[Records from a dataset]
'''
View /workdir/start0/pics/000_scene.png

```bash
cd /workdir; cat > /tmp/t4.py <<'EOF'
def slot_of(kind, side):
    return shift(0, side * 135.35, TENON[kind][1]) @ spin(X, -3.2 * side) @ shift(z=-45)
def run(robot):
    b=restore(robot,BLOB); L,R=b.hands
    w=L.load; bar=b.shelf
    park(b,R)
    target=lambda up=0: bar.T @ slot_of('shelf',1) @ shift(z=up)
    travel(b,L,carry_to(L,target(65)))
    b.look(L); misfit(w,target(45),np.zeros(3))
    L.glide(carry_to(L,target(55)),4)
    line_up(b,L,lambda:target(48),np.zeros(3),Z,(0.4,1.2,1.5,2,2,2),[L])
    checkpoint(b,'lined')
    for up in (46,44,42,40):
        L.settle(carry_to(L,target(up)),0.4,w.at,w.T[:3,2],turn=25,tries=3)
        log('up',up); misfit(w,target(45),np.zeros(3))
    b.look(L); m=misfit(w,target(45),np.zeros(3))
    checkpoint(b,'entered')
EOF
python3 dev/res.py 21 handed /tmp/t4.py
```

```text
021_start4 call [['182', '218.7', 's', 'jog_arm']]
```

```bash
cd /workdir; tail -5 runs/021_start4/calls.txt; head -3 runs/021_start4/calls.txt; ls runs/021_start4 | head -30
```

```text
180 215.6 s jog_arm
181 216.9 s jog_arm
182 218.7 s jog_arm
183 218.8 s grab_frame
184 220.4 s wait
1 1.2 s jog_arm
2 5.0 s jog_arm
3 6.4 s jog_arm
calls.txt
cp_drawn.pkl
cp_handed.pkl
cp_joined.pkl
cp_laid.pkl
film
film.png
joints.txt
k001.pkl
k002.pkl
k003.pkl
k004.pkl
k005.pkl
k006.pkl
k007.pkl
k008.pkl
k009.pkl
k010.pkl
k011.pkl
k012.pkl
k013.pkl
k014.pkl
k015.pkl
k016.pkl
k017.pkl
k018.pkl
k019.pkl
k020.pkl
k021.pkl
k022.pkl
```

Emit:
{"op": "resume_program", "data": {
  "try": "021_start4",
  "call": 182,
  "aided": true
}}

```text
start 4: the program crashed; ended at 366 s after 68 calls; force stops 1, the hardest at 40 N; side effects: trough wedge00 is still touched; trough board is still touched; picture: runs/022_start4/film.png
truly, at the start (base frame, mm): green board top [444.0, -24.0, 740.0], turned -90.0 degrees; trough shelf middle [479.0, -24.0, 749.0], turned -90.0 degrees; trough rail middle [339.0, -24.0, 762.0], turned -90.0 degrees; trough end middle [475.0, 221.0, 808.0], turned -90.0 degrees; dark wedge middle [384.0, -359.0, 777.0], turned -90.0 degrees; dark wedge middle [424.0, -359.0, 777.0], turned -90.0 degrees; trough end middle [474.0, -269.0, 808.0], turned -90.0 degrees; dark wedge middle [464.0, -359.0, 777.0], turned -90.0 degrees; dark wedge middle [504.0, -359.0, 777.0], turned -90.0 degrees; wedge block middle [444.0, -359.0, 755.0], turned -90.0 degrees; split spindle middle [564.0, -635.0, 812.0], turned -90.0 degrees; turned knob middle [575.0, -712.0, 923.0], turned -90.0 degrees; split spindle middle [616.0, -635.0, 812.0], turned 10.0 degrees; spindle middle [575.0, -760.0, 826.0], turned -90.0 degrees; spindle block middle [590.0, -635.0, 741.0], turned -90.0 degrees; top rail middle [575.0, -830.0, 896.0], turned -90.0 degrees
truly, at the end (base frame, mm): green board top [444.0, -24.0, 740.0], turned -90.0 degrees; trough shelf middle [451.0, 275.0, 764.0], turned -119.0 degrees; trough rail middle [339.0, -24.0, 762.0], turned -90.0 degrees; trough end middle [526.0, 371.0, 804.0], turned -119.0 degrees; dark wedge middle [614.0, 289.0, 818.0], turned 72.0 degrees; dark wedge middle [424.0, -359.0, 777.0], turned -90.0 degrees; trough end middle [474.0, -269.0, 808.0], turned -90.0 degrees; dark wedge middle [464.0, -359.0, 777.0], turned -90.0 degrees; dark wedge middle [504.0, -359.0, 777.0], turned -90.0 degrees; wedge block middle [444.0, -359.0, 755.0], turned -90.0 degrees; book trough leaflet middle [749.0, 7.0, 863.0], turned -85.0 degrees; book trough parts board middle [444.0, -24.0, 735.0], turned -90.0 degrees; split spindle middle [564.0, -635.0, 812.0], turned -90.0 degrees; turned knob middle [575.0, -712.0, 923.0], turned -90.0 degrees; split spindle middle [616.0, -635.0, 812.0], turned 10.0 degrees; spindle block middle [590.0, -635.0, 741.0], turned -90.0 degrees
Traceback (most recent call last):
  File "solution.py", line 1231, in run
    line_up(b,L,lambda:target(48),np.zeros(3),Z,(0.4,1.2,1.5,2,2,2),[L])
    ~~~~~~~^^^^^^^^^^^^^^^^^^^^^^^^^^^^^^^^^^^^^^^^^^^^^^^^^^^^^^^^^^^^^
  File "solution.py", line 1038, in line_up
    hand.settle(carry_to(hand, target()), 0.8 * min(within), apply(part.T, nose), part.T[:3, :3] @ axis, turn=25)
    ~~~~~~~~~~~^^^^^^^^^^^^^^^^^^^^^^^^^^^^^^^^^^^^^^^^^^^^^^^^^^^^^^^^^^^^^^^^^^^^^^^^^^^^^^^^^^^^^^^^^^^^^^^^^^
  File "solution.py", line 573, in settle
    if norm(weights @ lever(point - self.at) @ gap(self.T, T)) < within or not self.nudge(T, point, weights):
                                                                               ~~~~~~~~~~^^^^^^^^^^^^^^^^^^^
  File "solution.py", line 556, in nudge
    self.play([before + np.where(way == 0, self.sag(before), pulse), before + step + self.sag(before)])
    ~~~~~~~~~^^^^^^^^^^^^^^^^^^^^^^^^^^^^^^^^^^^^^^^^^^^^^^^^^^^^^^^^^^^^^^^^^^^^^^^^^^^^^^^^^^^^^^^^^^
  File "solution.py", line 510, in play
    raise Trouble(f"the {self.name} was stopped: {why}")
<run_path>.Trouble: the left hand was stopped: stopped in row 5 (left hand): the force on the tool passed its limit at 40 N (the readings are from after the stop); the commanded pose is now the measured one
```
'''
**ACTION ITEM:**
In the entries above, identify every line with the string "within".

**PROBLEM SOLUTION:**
    hand.settle(carry_to(hand, target()), 0.8 * min(within), apply(part.T, nose), part.T[:3, :3] @ axis, turn=25)
    if norm(weights @ lever(point - self.at) @ gap(self.T, T)) < within or not self.nudge(T, point, weights):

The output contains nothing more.